Soy, corn and all processed foods are also highly inflammatory. They are devoid of nutrition and are often just “empty” calories. Prolonged use of them leads to increased food sensitivities, allergens, and chemical sensitivities and often contributes to auto-immune conditions, such as rheumatoid arthritis.
Lifestyle modifications to improve joints
Lifestyle factors usually play a key role in the health of your joints. You can eat all the broccoli and salmon you want, but if your body is being abused in other ways, it’s going to show. Weight, activity levels, stress, and diet are all contributors to poor joint health, and, fortunately, are all things we can control to make a powerful change. Here are some lifestyle modifications you can make to ensure your joints are in tip-top shape.
Get Some Sun
A 30-minute session of direct sunlight a day will provide all the vitamin D your body needs to function optimally. When the sun hits the skin, it reacts with vitamin K to create vitamin D, which is essential in absorbing calcium. Over 40% of Americans are deficient in vitamin D these days, it’s no wonder so many people suffer from joint pain.

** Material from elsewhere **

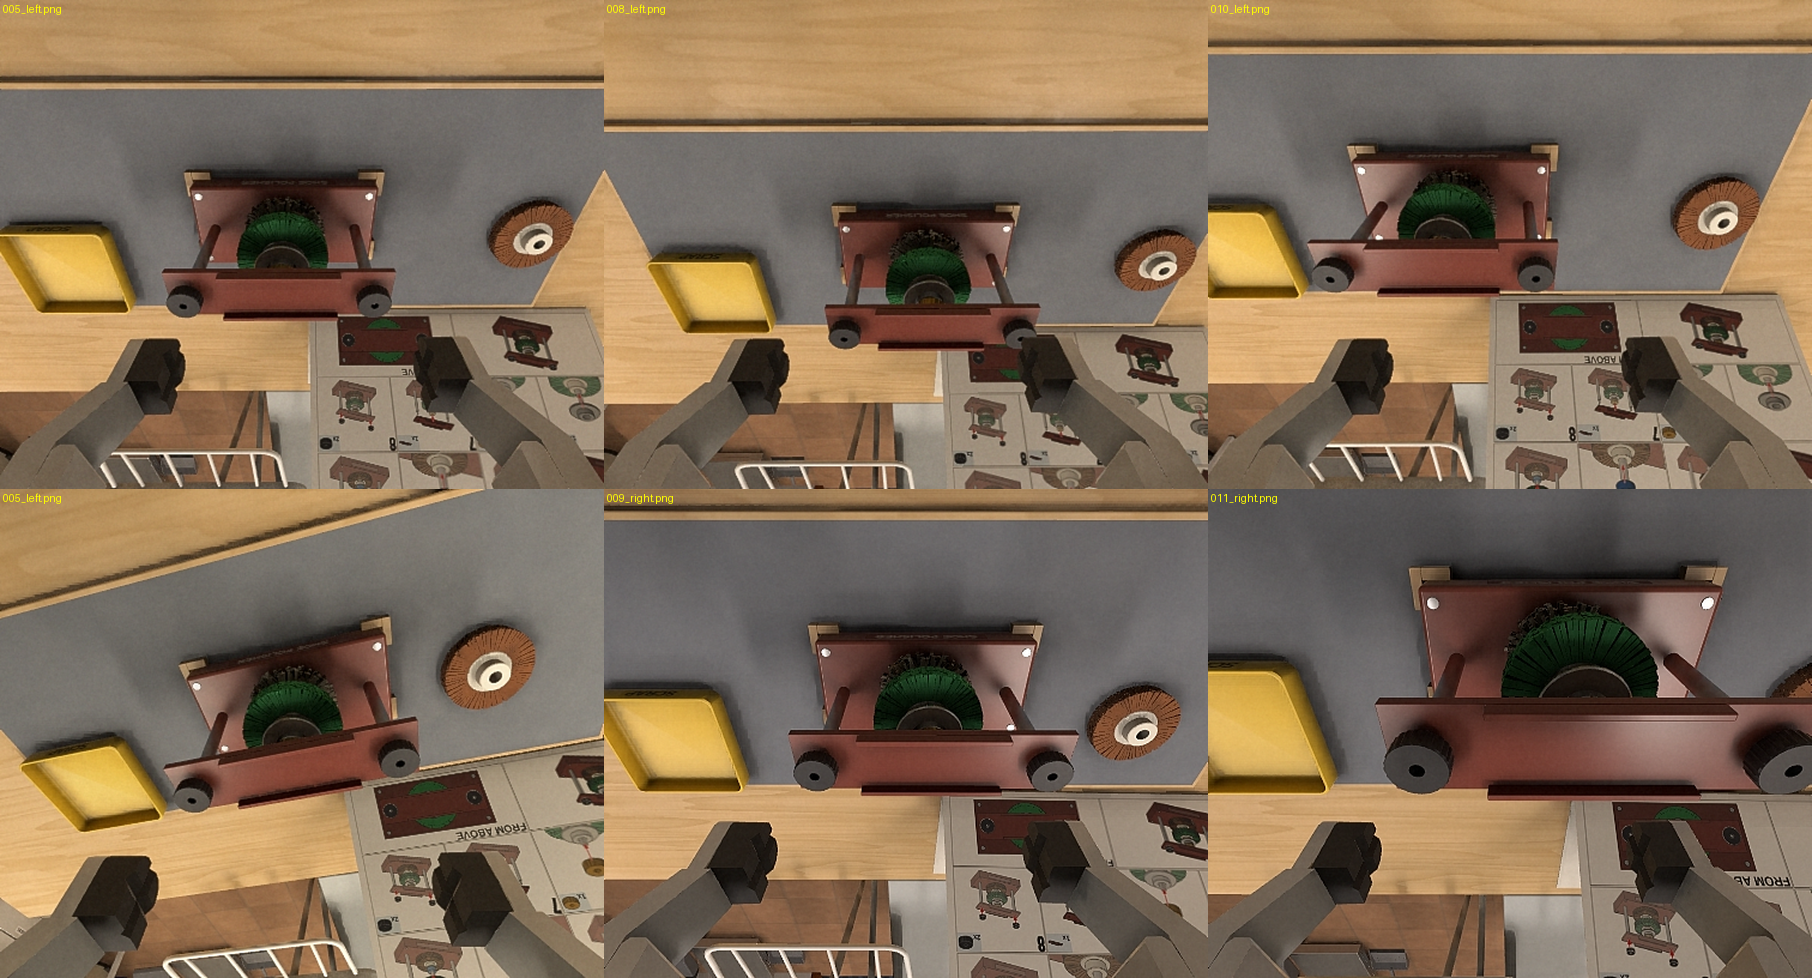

Vitamin D is an essential nutrient needed to fight inflammation, aid in nerve communication, and muscle contraction. Vitamin D deficiencies are common in people who suffer from rheumatoid arthritis.
When you carry extra weight on your body, it creates excess work for the bones and compresses the joints and cartilage, limiting the ability to keep the joints lubricated and mobile. Incorporating a daily walk into your day to increase vitamin D levels will also lead to a reduction in body weight if you are living a sedentary life.
When movement becomes painful, it’s easy to stop being active, but that only compounds the problems and creates a cascade of additional issues. Even moderate levels of activity will create more fluid joints and less pain than being less active, or not active at all.
Joints require activity to be healthy. Tendons and ligaments need movement to get nutrients and oxygen. Without activity, muscles, tendons, and ligaments deteriorate and cause pain.
Move your body more frequently by going on walks, riding a bike, swimming, or doing yoga. All of these are low-impact forms of movement that will improve joint health without causing pain.
Water is an important indirect modality to keep joints healthy. Without being properly hydrated, blood volume can reduce, making the flow of nutrients halt or slow down.
Drink plenty of water a day. You should be drinking half your body weight in water, plus an additional ounce for every ounce of caffeinated beverages you have. So if you weigh 150lbs, you should drink 75 ounces of water a day. If you have an 8-ounce cup of coffee, you should be drinking 83 total ounces of water a day instead.